Standing at the bookstore in Paris, a shade slipped by the window and I felt the hairs rise on the back of my neck. In the maze of books, I noticed -- felt really -- that someone was standing there in the dim, mouldering paper stink of Shakespeare & Company.
“Who are you?“ I demanded.
“What goes beyond is what you see beyond when you know,“ the shape replied. “A writer should know too much.“ 1
What the hell?
“That sounds like a Northern Michigan accent, mister, channeled by way of Paris, Switzerland, Spain, Africa, Key West, Cuba and Idaho,“ I replied.
“The bull could not make up his mind to charge,“ he said cryptically. 2
It sounded like an invitation to talk. I tested the shade with a question about Northern Michigan.
“Have you ever been to Horton Bay by any chance?“ I asked.
“A steep sandy road ran down the hill to the bay through the timber,“ he answered. “From Smith‘s back door you could look out across the woods that ran down to the lake and across the bay. It was very beautiful in the spring and summer, the bay blue and bright and usually whitecaps on the lake out beyond the point from the breeze blowing from Charlevoix and Lake Michigan.“ 3
Obviously, he knew the place.
“They say you did quite a lot of trout fishing while you lived there,“ I said.
“I‘ve never taken one under three pounds out of the Bay and they run as high as fifteen,“ he answered. “The biggest I ever took was nine and seven ounces. And you always get a strike. A night‘s fishing would average three of the big trout.“ 4
“I thought you were dead,“ I said.
“When I die, it will be from writing checks,“ he replied. 5
“What‘s it like where you‘re at now?“
“This is not a good place to stop,“ he answered. “If you can make it, there are trucks up the road where it forks for Tortosa.“ 6
“Is that near Barcelona?“
“I know no one in that direction,“ he said. “But thank you very much. That you again very much.“ 6
“Are you happy where you‘re at?“ I asked, trying a different tack.
“I have never heard a happy life defined,“ the shade answered. “I have always been happy when I am working. If I cannot work I usually do something bad and have remorse and then my conscience makes me work. A conscience tells truths that are as uncomfortable as those a compass sometimes shows. Personally I am happy when I work hard and love someone. Since I have done both these things now for a long time I would say I have a happy life.

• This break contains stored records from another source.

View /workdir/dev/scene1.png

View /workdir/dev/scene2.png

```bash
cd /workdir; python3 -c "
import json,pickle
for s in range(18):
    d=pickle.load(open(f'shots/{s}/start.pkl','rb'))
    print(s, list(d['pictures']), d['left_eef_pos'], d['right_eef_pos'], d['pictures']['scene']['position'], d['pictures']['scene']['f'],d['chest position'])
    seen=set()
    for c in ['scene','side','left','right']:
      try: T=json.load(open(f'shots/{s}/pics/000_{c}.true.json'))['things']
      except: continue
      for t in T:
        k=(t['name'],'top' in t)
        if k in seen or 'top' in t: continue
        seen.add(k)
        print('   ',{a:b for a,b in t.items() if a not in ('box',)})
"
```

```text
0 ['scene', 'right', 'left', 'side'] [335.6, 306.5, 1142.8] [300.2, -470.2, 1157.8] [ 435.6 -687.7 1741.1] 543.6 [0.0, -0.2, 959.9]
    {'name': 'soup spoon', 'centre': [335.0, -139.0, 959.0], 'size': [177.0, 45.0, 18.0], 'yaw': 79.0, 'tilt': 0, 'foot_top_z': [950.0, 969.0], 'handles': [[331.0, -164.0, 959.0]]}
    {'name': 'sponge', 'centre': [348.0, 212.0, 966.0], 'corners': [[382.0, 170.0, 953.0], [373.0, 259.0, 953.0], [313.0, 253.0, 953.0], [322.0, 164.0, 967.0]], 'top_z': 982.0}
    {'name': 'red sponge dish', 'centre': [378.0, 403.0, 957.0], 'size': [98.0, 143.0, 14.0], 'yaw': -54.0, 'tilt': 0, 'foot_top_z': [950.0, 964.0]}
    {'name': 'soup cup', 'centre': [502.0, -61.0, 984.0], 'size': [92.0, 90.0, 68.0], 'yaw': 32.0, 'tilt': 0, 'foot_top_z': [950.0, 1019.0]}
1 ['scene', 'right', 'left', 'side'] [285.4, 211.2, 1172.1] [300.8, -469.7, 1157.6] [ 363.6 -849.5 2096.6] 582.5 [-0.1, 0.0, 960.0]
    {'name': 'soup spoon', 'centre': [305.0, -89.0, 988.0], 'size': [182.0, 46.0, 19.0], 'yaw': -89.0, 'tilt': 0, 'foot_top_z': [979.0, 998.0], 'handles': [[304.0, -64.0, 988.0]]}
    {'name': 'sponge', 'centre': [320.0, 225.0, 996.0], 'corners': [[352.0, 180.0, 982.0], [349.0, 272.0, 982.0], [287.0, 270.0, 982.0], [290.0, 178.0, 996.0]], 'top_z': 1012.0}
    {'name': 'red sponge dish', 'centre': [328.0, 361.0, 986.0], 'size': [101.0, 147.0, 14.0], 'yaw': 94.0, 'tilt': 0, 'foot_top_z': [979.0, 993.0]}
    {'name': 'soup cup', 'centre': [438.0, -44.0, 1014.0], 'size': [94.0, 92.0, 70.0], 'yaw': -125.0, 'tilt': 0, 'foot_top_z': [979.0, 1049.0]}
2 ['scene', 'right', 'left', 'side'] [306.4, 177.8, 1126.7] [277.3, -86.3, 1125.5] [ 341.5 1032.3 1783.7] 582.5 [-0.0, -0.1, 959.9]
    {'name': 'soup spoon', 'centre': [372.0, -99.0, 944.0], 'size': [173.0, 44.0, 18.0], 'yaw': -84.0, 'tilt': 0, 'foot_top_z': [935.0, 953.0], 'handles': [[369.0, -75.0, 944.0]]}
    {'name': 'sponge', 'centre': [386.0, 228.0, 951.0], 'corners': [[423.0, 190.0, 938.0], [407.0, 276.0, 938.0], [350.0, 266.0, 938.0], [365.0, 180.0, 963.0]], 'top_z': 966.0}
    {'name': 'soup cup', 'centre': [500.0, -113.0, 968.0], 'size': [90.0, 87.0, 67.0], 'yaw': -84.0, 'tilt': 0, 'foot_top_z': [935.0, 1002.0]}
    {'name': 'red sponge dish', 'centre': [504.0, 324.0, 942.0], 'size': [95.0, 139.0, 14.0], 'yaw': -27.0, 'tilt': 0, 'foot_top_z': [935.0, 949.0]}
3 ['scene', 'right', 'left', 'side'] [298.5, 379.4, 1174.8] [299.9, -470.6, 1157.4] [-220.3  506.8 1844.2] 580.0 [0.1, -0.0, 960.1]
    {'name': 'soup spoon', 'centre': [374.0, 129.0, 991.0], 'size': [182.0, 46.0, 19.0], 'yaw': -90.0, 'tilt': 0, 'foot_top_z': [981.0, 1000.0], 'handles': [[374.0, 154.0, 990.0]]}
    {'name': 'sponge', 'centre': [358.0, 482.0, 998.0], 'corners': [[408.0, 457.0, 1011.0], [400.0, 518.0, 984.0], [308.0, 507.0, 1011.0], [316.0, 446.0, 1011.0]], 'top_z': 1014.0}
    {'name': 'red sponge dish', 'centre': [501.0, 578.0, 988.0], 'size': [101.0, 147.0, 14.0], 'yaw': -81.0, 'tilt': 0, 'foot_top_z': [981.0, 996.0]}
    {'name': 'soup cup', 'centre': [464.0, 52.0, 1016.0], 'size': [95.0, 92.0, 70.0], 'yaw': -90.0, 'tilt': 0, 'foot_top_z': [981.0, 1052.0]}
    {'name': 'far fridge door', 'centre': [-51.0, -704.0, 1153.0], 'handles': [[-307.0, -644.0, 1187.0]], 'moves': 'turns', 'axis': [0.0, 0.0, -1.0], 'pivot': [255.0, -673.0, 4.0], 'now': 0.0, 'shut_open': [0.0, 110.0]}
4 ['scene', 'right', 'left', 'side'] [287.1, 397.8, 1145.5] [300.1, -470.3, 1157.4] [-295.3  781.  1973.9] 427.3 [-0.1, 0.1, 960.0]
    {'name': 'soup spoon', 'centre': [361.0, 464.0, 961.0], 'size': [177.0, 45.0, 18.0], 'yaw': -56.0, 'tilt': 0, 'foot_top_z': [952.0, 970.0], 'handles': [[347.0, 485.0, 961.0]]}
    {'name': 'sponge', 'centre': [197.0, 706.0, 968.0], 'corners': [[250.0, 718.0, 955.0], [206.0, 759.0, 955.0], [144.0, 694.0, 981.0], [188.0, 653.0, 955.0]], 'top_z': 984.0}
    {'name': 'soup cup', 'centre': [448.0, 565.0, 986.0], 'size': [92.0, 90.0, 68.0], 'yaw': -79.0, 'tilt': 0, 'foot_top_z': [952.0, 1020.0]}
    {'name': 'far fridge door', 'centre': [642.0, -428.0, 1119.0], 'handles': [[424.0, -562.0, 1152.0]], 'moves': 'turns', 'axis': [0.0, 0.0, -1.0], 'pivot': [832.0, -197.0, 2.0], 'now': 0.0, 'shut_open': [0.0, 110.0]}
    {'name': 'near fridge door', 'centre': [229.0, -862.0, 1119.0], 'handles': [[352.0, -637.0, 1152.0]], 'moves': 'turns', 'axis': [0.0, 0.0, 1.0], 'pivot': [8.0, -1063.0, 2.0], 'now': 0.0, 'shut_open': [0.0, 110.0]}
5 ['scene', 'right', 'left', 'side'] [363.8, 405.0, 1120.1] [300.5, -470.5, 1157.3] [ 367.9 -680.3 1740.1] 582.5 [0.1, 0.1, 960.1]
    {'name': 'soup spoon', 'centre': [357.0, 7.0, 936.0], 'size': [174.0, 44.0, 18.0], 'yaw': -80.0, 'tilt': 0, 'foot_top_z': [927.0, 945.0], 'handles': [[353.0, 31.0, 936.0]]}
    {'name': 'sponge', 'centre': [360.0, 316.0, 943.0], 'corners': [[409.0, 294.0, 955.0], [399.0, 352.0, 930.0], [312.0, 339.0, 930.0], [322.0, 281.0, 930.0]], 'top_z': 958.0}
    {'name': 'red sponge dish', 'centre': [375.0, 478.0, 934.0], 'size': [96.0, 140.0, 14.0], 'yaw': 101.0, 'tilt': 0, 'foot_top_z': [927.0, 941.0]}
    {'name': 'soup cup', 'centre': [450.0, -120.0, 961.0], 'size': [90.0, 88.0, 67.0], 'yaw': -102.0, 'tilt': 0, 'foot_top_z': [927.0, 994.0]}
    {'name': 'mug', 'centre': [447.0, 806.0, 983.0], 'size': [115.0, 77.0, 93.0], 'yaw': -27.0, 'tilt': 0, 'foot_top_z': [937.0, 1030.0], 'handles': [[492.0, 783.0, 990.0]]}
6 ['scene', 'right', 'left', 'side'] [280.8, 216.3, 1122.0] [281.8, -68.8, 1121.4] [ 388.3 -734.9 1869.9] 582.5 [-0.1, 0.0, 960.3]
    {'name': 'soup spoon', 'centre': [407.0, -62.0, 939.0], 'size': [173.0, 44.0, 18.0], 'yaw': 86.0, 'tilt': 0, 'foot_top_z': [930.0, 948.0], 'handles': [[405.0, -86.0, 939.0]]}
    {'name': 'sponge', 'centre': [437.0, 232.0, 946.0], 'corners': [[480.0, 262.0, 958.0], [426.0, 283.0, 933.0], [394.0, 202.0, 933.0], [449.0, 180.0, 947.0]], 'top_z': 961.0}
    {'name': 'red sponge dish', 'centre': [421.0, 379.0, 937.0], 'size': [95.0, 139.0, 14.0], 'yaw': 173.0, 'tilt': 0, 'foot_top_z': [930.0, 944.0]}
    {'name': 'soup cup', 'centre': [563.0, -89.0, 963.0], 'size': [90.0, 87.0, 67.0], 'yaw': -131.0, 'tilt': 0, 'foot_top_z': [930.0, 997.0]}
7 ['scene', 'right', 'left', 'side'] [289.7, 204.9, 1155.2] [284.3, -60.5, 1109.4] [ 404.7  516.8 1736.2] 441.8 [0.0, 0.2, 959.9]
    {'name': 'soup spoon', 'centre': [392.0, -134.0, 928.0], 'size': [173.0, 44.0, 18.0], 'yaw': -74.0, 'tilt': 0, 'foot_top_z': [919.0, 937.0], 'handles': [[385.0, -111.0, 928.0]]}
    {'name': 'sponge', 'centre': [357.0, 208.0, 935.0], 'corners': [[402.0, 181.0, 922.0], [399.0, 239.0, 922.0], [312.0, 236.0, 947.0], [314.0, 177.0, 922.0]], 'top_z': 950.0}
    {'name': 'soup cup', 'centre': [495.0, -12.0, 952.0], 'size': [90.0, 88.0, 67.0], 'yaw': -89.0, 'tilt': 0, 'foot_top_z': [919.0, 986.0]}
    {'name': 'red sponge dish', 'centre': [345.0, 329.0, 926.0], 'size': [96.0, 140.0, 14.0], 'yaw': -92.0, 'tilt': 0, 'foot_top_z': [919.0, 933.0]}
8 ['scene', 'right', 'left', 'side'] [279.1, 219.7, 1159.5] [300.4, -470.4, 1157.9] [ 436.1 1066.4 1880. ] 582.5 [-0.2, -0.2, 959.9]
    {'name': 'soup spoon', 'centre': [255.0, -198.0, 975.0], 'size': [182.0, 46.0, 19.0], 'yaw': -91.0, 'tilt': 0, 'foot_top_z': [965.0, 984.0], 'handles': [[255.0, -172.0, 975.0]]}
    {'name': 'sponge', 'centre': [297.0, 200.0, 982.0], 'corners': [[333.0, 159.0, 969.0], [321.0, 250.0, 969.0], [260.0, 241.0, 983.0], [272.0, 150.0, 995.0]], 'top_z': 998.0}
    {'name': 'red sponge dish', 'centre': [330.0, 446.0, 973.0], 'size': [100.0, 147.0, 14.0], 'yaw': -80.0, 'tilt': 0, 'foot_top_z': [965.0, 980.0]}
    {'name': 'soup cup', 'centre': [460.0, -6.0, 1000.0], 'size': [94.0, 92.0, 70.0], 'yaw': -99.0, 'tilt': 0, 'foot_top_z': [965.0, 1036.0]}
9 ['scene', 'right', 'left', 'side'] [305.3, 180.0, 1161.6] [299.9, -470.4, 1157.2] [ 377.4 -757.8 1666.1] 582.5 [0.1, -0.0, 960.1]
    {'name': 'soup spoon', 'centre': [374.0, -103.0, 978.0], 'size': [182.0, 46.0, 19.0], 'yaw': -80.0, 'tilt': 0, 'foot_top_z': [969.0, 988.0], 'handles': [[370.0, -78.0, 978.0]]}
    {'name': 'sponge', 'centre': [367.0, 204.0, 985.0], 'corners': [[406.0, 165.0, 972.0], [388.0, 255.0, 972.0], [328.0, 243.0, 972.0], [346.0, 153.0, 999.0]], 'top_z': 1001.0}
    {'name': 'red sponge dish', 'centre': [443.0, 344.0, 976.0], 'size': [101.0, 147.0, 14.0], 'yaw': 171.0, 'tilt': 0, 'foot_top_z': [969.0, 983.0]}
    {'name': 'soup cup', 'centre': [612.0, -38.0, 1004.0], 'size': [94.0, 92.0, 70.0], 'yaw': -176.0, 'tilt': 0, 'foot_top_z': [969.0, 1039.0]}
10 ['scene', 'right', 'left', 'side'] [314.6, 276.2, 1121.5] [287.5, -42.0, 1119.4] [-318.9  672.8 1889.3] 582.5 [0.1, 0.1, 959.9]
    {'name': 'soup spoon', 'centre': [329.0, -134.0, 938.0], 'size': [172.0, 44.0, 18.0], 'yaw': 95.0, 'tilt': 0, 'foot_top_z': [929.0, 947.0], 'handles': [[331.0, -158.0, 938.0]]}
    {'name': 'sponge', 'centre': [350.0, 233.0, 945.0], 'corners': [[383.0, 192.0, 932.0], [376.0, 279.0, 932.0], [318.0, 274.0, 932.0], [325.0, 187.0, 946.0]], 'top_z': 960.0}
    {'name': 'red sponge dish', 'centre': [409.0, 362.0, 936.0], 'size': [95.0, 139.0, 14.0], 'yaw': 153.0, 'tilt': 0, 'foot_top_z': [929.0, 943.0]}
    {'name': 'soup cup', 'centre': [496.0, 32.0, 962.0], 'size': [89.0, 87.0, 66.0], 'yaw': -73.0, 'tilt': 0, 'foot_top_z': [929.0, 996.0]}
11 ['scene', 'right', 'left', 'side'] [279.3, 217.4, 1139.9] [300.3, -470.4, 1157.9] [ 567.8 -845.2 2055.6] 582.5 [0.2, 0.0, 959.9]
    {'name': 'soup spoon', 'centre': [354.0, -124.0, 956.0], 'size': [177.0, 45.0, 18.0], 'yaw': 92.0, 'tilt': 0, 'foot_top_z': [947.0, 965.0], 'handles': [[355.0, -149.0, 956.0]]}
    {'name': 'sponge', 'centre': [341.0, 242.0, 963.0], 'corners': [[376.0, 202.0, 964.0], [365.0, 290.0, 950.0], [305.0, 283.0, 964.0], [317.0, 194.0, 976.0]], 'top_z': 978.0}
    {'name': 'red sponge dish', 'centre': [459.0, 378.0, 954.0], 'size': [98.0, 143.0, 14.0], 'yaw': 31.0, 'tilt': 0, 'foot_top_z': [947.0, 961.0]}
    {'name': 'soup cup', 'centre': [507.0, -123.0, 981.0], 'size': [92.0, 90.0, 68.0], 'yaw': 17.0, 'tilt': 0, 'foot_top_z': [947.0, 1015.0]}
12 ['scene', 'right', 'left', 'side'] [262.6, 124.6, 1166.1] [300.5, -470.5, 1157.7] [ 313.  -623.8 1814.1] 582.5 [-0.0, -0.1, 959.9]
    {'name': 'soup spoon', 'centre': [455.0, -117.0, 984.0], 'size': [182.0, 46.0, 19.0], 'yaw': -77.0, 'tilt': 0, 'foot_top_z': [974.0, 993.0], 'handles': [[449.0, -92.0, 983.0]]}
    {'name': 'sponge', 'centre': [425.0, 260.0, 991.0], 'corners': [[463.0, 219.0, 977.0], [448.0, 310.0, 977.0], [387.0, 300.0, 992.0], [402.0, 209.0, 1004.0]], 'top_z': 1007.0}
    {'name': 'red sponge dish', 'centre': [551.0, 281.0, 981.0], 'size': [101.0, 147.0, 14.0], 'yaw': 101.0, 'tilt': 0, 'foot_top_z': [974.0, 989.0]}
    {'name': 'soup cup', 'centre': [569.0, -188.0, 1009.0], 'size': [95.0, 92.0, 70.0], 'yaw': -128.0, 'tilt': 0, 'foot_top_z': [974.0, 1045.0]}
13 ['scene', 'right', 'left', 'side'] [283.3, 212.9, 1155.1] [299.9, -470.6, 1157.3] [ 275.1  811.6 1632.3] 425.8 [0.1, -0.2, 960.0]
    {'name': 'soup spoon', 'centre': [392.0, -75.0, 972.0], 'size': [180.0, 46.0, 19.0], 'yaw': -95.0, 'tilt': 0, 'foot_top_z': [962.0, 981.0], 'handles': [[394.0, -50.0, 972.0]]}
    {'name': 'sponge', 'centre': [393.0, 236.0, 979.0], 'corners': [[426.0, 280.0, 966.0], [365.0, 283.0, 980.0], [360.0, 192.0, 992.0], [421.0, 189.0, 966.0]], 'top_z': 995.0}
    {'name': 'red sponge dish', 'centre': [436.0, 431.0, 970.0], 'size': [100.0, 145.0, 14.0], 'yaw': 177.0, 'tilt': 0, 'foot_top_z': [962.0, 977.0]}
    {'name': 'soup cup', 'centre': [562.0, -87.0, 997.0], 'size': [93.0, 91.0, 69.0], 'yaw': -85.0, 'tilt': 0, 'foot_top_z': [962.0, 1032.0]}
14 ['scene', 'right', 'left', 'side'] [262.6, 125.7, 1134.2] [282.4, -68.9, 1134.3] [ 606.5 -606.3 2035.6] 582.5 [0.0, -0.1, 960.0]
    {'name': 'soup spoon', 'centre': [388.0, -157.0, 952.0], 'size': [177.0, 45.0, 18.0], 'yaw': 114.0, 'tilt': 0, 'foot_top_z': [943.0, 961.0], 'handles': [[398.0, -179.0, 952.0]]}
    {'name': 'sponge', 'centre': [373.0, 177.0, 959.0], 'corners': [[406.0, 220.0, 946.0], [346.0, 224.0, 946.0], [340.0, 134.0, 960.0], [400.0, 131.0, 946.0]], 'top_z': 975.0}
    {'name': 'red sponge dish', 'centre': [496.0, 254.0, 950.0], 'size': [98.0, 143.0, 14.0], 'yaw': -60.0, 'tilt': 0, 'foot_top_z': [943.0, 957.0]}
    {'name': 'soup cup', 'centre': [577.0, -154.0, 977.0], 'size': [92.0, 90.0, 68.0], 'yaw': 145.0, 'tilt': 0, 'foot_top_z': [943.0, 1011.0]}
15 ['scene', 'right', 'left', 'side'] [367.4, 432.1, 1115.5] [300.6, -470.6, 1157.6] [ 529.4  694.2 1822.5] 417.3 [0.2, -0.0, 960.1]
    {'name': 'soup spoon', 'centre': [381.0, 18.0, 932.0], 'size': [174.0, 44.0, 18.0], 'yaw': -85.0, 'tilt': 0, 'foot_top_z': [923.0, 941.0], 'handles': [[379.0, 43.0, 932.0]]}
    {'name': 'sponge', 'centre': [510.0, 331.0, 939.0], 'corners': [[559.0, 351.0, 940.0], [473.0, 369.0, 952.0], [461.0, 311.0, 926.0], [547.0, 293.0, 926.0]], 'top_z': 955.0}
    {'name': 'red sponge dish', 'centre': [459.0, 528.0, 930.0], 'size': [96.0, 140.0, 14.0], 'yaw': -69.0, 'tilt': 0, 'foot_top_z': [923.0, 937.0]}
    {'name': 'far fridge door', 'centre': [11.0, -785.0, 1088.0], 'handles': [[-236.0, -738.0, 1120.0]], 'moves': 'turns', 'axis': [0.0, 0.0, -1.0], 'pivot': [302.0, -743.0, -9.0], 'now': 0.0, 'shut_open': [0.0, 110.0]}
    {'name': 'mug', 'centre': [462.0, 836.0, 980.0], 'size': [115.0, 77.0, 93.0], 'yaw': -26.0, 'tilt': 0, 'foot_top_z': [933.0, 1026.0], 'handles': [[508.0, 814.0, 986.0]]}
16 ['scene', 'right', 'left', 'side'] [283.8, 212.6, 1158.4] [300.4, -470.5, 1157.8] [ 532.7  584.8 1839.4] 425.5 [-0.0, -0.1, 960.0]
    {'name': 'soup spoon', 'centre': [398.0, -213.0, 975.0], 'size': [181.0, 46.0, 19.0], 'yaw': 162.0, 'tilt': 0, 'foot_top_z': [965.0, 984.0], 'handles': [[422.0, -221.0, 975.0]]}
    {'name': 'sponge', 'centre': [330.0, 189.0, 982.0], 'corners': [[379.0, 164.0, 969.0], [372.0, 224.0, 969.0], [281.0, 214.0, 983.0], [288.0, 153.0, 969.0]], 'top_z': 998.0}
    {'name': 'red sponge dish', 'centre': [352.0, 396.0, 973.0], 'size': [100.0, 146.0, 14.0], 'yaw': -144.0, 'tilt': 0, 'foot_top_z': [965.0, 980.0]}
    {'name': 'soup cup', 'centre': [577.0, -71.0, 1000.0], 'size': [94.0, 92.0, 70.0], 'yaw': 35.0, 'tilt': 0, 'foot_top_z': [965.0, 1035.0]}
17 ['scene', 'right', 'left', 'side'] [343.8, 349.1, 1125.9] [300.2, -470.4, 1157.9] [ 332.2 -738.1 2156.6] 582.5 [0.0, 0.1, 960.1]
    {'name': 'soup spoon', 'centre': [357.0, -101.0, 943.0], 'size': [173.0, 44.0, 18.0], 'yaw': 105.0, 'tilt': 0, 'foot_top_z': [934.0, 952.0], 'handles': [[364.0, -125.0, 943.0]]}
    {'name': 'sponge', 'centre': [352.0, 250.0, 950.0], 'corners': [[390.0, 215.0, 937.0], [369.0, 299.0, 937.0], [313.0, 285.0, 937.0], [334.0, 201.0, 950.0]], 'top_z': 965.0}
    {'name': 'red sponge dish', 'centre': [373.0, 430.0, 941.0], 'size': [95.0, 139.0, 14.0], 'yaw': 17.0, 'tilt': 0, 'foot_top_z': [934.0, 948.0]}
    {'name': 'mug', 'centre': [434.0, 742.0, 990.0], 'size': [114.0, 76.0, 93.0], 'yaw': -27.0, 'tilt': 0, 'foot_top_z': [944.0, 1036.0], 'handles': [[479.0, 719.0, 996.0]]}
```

“Times have always been bad,“ he went on. “But Walter Raleigh wrote very well the night before he climbed the stairs to the scaffold erected in the Old Palace yard of Westminster. I see no reason now not to write well because the times are bad both for those who write and those who read.“ 7
“So, where are you headed now?“
“Off to the Floridita.“ 8
It was Hemingway‘s favorite bar in Havana, Cuba, proof positive, I guess, that Papa Hemingway had really lingered with me amid the bookshelves of his old haunt in Paris. Some say that Hemingway blew his brains out with a shotgun at his ranch in Ketchum, Idaho in 1961, dissipated as a drunk who‘d lost the ability to write. But those who know his work are well aware that the suicide never happened -- Ernest Hemingway lives on in Petoskey, Paris, Spain, Cuba, Key West... he‘s not that hard to find.
Had the shade of Ernest Hemingway actually whispered to me, or was it simply the rustling of his books, stitching the world like a tin-can telephone of the spirits ranging from Petoskey to Paris with an operater-assisted break-in call?
Well, that I do not know. Nor do I know whether any Parisian bookworms ever arrived agog on the shores of Petoskey, Michigan to sit in Hemingway‘s old barstool in the same sort of pilgrimage that inspired me to seek him out in Paris.
But I do know one thing. Ask not for whom the bell tolls. It tolls for thee. 9

FOOTNOTES:
1. Hemingway‘s letter to his friend Bernard Berenson on the meaning of “The Old Man and the Sea,“ 1952.
2. From a vignette in Chapter X of “In Our Times.“
3. From the short story, “Up in Michigan.“
4. Letter to a friend, Jim Gable.
5. From an article in the Kansas City Star by Ben Meyer, 1950.
6. From the short story, “Old Man at the Bridge.“
6. Also from “Old Man at the Bridge.“
7. A “Talk with Ernest Hemingway“ by Harvey Breit, New York Times Book Review, 1952.
8. From “Hemingway in Cuba,“ an article in the Atlantic Monthly by Robert Manning, 1965.